Road traffic accidents cause massive loss of life and property each year. As a deep participant in the transportation field, DiDi continuously explores ways to reduce these accidents. This article introduces how DiDi's vehicle‑vision team leverages the ultra‑low‑power JueShi ADAS (Advanced Driver‑Assistance System) on JueShi devices to lower accident rates and protect driver and passenger safety.

Background : Rear‑end collisions account for 60% of accidents with the same‑level responsibility, and 80% of those are caused by following too closely. Studies show that a 1.5‑second pre‑warning can prevent 90% of crashes, and forward‑collision warning (FCW) can reduce non‑braking rear‑ends by 69%.

DiDi’s JueShi ADAS integrates front and rear cameras, IMU, GPS, and runs multiple algorithms (DMS, collision detection, driver‑behavior detection) on edge devices to identify hazardous scenarios and intervene in real time.

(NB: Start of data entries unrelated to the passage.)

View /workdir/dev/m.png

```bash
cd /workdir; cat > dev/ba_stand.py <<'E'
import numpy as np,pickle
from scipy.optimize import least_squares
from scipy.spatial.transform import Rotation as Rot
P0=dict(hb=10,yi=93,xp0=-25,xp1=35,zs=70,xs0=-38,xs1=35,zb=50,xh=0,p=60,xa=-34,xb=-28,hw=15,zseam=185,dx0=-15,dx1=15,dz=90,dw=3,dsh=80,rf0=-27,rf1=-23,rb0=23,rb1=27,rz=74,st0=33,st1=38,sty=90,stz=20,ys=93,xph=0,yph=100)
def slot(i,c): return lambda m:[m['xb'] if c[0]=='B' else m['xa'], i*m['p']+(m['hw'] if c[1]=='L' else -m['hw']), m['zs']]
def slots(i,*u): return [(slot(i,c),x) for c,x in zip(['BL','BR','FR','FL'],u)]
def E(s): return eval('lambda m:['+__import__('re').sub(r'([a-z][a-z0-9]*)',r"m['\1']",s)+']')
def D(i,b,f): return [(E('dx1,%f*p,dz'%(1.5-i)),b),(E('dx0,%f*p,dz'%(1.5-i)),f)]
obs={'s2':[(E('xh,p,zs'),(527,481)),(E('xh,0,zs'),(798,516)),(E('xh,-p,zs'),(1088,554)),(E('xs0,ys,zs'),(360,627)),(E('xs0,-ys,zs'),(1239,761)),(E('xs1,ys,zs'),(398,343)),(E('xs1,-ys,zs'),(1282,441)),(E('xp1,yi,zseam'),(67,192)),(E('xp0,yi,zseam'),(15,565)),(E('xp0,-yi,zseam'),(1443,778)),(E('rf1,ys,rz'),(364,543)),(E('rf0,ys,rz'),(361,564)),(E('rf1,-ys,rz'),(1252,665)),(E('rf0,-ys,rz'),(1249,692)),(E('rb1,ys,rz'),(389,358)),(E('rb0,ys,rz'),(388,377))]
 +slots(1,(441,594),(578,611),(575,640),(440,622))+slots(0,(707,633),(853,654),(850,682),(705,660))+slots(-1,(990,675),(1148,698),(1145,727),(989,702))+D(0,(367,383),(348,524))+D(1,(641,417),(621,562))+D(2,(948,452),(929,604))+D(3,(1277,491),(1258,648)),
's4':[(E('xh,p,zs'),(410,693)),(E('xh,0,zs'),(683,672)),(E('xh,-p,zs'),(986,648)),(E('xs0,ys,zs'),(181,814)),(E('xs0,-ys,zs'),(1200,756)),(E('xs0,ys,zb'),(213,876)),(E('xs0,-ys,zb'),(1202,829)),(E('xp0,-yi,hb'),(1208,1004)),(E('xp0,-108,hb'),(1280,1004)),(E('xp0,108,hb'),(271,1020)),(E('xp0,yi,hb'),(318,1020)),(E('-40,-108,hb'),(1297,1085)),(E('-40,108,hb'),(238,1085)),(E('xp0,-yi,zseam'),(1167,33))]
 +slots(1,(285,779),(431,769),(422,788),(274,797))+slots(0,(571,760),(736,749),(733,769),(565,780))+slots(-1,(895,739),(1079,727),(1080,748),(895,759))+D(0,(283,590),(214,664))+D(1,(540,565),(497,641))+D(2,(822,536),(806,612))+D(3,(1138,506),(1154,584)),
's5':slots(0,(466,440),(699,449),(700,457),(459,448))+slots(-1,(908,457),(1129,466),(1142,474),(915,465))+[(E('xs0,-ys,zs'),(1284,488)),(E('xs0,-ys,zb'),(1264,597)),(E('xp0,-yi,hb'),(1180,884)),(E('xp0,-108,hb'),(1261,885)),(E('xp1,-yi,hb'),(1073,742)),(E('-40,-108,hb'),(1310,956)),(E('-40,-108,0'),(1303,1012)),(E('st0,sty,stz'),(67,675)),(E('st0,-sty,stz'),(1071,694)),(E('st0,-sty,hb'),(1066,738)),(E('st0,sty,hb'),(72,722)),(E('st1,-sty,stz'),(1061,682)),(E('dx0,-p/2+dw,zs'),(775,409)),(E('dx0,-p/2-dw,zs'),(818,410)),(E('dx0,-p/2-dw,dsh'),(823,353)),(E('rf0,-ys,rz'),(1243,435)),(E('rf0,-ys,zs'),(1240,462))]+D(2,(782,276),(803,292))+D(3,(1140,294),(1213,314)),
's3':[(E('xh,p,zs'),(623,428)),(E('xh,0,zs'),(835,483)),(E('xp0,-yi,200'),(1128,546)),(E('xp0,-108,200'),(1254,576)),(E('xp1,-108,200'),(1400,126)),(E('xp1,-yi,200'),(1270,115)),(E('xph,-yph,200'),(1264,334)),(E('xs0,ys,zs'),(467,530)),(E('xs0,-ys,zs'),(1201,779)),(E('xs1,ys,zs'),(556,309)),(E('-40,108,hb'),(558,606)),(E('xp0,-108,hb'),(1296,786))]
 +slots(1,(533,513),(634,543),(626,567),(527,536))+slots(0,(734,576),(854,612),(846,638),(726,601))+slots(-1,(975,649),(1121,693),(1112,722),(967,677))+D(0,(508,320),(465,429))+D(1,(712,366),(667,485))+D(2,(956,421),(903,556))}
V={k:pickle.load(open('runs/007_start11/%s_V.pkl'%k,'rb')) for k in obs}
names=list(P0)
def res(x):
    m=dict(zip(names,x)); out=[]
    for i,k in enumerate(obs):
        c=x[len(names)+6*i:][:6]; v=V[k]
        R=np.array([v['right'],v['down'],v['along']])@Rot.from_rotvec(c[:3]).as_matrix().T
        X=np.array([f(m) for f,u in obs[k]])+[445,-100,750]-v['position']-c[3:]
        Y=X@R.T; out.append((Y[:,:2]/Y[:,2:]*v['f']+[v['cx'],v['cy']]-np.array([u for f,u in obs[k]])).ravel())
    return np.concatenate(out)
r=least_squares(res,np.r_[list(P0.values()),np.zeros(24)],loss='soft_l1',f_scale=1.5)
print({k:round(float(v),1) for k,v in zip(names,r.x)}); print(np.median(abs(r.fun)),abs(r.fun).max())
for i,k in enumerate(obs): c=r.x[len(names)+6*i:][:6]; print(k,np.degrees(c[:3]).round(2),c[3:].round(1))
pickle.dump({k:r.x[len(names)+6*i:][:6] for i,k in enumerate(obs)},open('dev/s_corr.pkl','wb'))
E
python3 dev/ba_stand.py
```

Ultra‑low‑power front‑car detection : Traditional heavy models (e.g., TridentNet with ResNet‑101) are too slow for real‑time use on edge hardware. Lightweight backbones such as ShuffleNetV2 + SSD are adopted, and a custom anchor‑based regression model (ZoomNet) is designed to detect the preceding vehicle with minimal computation, occupying less than 5% of the CPU on an MTK8665 quad‑core ARM Cortex‑A53 processor.

During inference, the model predicts offsets for a set of anchors (every 120 px) and averages them to obtain the final bounding box, achieving real‑time performance.

Stability improvements : Lightweight models suffer from small‑object detection failures, large bounding‑box errors, missed detections, and instability under challenging conditions (night, rain, glare). To address this, a temporal‑fusion strategy combines two deep networks with a Kalman filter. The system first estimates a coarse position, refines it with a regression network, and predicts future positions to stabilize detections, reducing bounding‑box jitter by 23.3%.

Camera installation calibration : Varying mounting angles affect distance estimation. Two methods are proposed: (1) deep‑learning‑based vanishing‑point regression to calibrate pitch; (2) statistical estimation of the horizontal vanishing point from long‑term model outputs to infer yaw, enabling accurate longitudinal distance calculation.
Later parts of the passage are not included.